LONDON, UK: Hansard Global plc, the specialist long-term savings provider, announced its results for the six months ended 31 December 2023, showing a 32% increase in profit before tax to £4.1m, compared to £3.1m in the same period last year.
Hansard Global attributed the improved performance to higher fee income, especially from its international business, and a favourable interest rate environment, which boosted its investment and other income. However, these factors were partly offset by higher expenses due to increased investment in strategic initiatives to enhance its future prospects.
The Group’s new business for the first half of the year was £36.2m in present value terms, down from £43.4m in the previous year, reflecting the uncertain global economic conditions and the reluctance of clients to commit to long-term savings products.
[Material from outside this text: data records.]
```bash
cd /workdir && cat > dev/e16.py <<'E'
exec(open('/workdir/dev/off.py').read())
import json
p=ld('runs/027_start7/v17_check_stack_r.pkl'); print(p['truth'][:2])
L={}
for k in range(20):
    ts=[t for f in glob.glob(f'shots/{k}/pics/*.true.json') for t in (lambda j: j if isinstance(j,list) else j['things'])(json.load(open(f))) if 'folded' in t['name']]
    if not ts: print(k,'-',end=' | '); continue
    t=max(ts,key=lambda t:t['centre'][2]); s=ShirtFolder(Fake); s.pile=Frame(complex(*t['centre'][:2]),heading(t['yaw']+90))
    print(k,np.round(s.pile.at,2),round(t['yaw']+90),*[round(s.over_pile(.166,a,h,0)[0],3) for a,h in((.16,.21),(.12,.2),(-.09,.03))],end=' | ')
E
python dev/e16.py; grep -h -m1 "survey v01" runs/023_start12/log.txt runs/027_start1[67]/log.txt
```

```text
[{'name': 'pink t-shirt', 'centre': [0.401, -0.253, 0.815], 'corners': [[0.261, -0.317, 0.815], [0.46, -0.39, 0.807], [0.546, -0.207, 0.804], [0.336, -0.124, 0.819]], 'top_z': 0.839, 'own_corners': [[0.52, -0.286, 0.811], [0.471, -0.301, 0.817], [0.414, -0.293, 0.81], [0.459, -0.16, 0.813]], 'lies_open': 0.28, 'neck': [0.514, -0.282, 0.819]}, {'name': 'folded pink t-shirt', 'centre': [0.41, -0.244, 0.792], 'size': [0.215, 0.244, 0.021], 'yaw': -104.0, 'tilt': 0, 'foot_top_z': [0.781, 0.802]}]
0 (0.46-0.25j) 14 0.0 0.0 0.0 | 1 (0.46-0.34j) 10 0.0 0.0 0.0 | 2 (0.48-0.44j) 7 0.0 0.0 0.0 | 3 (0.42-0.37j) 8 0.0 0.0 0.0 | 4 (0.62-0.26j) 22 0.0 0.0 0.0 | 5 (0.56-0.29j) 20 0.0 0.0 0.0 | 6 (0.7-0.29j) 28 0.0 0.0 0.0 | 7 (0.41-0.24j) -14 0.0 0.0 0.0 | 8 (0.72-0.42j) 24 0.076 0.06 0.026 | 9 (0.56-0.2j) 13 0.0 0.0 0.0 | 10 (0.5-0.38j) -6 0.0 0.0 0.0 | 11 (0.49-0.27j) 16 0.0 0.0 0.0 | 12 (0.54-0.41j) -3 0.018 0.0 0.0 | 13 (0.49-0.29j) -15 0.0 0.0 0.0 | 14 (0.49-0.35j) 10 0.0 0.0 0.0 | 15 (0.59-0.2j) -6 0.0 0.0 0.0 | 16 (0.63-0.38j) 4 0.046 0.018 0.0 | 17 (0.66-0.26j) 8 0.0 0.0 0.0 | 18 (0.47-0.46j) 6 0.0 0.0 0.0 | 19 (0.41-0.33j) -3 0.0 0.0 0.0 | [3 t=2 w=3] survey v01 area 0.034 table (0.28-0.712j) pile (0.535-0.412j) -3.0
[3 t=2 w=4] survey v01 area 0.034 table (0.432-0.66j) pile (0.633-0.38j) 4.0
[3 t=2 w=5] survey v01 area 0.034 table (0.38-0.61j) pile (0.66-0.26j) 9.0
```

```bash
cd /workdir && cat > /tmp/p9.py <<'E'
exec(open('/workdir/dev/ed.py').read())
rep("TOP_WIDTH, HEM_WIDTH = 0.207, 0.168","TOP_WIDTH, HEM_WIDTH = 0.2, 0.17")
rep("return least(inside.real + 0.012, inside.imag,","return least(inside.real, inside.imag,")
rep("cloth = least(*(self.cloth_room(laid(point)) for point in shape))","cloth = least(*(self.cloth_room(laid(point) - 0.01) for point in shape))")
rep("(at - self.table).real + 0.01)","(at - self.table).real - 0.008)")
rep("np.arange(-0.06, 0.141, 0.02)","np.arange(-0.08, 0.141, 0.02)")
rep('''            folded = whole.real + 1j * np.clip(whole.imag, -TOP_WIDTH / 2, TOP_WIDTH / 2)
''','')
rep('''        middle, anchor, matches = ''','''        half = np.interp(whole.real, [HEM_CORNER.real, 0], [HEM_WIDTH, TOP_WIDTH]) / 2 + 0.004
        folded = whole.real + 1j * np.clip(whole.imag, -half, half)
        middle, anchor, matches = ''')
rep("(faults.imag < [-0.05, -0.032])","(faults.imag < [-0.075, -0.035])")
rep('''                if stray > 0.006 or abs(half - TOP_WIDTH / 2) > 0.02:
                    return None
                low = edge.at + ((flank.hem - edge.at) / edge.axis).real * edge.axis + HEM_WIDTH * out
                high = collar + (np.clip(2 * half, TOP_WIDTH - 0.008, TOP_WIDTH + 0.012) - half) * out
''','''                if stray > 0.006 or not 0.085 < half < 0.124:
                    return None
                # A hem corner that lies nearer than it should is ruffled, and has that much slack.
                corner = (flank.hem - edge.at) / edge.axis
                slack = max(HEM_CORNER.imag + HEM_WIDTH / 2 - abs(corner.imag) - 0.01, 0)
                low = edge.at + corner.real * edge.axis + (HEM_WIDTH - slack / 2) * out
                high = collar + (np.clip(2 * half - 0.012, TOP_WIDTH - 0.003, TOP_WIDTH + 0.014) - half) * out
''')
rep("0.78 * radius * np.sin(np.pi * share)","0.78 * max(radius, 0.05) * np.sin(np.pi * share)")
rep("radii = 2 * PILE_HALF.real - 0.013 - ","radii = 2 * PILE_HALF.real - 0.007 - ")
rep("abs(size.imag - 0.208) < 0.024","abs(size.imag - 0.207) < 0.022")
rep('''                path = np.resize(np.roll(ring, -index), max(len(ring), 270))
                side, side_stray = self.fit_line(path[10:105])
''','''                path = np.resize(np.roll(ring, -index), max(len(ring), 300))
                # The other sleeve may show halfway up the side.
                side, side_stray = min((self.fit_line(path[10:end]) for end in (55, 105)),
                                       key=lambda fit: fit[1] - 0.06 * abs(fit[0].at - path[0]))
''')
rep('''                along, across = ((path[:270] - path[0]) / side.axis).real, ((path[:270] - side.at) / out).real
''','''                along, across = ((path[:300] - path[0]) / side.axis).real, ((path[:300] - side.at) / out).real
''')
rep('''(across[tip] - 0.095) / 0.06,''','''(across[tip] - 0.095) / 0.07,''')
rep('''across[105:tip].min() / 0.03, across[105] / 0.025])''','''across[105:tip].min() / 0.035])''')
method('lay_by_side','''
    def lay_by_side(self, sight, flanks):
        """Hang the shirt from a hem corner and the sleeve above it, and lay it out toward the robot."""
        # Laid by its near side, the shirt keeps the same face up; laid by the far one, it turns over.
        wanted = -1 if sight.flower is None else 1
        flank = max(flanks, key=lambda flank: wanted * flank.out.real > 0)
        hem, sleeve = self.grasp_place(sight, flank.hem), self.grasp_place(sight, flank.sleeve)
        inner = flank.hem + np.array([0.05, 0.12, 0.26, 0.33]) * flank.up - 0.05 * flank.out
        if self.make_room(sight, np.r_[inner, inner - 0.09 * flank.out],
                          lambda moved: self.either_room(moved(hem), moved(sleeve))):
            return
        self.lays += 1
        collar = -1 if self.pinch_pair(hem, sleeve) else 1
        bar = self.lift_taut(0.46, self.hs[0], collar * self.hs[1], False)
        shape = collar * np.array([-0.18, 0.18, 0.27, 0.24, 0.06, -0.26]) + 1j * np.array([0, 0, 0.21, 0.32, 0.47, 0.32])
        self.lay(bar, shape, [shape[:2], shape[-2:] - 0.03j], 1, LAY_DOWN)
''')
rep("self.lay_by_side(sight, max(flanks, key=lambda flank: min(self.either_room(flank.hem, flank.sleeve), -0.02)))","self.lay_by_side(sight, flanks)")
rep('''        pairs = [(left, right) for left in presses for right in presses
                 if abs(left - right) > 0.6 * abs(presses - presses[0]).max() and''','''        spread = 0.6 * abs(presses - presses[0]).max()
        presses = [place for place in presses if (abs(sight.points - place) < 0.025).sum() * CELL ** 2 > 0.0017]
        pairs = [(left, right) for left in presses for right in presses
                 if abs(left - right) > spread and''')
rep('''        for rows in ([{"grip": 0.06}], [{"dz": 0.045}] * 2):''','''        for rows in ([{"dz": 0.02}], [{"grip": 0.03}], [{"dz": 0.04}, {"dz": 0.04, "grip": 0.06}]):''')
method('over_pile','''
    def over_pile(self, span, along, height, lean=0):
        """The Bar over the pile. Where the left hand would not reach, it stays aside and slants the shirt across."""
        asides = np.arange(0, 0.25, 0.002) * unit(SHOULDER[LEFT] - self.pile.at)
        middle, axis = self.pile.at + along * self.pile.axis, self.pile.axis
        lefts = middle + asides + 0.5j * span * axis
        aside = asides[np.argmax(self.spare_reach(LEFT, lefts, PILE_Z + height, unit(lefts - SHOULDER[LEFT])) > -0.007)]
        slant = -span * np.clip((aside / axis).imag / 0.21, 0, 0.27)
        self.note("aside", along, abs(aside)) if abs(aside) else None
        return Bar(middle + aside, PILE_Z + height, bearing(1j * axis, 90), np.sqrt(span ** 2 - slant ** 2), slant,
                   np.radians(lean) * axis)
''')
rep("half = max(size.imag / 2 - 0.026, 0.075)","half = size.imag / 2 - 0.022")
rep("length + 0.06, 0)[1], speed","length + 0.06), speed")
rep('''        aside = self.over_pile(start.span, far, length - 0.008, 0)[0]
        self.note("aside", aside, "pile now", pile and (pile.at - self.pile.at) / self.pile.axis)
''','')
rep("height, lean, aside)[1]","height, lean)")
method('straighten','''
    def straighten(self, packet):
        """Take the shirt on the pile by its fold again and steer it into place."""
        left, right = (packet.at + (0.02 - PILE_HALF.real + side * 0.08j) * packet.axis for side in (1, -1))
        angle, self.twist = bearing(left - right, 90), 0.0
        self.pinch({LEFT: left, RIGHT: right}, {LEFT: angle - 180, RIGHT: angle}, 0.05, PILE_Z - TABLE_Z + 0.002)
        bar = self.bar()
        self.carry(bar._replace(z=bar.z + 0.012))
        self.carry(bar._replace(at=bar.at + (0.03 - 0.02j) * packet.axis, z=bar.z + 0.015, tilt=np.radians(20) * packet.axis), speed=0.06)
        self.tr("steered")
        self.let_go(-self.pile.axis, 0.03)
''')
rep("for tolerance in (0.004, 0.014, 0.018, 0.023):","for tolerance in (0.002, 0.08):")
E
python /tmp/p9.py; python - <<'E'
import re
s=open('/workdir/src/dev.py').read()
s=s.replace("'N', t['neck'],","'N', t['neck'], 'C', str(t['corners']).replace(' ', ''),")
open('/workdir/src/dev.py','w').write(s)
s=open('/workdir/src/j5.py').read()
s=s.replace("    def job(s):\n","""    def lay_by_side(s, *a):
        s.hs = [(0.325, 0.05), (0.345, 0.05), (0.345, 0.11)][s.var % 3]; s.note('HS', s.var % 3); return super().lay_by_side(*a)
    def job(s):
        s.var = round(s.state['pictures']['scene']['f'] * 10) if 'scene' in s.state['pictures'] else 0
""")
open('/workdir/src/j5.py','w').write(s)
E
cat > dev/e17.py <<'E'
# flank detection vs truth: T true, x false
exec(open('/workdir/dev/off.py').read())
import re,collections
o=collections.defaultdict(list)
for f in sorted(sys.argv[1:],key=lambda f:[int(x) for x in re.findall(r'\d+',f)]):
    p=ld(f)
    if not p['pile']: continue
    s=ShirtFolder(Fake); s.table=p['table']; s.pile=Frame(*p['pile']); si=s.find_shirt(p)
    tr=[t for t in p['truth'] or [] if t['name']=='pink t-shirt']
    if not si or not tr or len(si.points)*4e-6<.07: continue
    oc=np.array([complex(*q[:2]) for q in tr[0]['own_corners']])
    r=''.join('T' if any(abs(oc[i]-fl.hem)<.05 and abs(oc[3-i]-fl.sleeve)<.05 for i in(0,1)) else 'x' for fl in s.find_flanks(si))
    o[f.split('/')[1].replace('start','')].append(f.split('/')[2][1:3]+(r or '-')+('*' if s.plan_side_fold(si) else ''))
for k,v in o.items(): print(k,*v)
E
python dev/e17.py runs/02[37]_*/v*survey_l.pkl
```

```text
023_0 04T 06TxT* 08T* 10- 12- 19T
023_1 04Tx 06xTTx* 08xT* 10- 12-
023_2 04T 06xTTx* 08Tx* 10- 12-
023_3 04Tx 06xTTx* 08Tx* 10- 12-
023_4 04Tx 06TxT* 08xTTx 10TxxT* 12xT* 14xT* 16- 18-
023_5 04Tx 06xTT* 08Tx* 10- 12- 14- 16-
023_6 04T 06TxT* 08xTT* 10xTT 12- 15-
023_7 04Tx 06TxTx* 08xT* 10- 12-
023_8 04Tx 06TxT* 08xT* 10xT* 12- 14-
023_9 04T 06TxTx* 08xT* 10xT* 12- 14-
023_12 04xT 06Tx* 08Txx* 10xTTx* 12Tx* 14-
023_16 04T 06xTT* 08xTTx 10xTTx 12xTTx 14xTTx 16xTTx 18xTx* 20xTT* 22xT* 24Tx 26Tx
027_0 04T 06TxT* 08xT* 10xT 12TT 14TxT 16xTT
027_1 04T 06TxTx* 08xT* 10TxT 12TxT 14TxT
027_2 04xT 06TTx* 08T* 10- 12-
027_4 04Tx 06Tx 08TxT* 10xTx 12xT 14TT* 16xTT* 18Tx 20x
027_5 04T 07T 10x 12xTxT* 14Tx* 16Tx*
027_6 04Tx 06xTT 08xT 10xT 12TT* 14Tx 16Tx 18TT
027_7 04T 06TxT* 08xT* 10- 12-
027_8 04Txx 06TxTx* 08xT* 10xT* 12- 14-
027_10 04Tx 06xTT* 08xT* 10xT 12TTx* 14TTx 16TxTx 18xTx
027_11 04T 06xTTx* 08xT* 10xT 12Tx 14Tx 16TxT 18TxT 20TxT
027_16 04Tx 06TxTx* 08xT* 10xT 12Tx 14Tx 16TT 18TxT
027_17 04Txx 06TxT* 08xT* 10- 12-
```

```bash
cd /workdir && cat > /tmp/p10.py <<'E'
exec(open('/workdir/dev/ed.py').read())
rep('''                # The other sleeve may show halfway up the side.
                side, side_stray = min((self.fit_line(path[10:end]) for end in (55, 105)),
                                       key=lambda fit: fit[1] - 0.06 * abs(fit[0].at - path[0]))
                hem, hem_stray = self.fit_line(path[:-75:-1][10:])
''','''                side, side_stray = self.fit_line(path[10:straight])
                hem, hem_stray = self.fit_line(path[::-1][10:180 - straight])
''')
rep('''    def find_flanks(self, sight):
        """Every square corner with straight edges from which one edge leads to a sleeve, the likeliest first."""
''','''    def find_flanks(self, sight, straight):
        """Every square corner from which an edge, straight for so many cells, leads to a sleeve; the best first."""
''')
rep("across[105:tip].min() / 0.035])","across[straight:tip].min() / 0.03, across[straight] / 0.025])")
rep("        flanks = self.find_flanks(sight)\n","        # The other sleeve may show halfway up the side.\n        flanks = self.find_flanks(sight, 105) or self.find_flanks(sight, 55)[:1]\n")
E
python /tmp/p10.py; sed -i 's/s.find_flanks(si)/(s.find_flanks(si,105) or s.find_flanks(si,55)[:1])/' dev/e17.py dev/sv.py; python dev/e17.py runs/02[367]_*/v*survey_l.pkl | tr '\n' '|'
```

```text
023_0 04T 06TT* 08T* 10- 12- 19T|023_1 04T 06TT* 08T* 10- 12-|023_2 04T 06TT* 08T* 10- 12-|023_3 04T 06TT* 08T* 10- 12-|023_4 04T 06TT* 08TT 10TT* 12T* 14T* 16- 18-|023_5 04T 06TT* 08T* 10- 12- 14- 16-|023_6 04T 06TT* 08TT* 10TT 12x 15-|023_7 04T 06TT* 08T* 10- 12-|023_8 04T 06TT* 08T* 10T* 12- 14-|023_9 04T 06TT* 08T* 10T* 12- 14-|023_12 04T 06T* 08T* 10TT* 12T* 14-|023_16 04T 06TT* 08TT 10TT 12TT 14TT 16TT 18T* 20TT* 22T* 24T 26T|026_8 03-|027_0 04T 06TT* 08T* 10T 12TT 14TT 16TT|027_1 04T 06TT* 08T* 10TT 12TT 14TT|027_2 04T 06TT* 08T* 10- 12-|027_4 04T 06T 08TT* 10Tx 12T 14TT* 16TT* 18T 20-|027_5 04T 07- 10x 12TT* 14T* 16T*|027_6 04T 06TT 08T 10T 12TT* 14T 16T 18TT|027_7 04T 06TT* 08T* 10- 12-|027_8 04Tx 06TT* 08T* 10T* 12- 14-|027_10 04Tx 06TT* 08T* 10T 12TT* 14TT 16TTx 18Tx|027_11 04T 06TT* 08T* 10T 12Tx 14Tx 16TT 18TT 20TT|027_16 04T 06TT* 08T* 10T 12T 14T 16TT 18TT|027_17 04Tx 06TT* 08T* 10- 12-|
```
The Group’s assets under administration and value of in-force business remained largely stable at £1.11 billion and £120.1m respectively.
The Board declared an interim dividend of 1.8p per share, unchanged from last year.
The Group also highlighted some of its strategic and operational achievements, such as the development of a distribution opportunity for its Japan proposition and the migration of its online platform to a new system environment, which enables it to launch new products more quickly.
Hansard Global expressed confidence in its new product pipeline and its potential to drive sales and growth in the long term. However, it also cautioned that interest rates may fall slightly from current levels, reducing its returns on cash reserves and product margins.
Graham Sheward, Group Chief Executive Officer, commented: “Although the environment for investment and long-term savings plans remains challenging, we have delivered an improved profit result to the prior year comparative period.
We have successfully migrated to our new policy administration platform and continue to make good progress with our strategic initiatives, allowing us to target future new business growth and cost efficiencies.”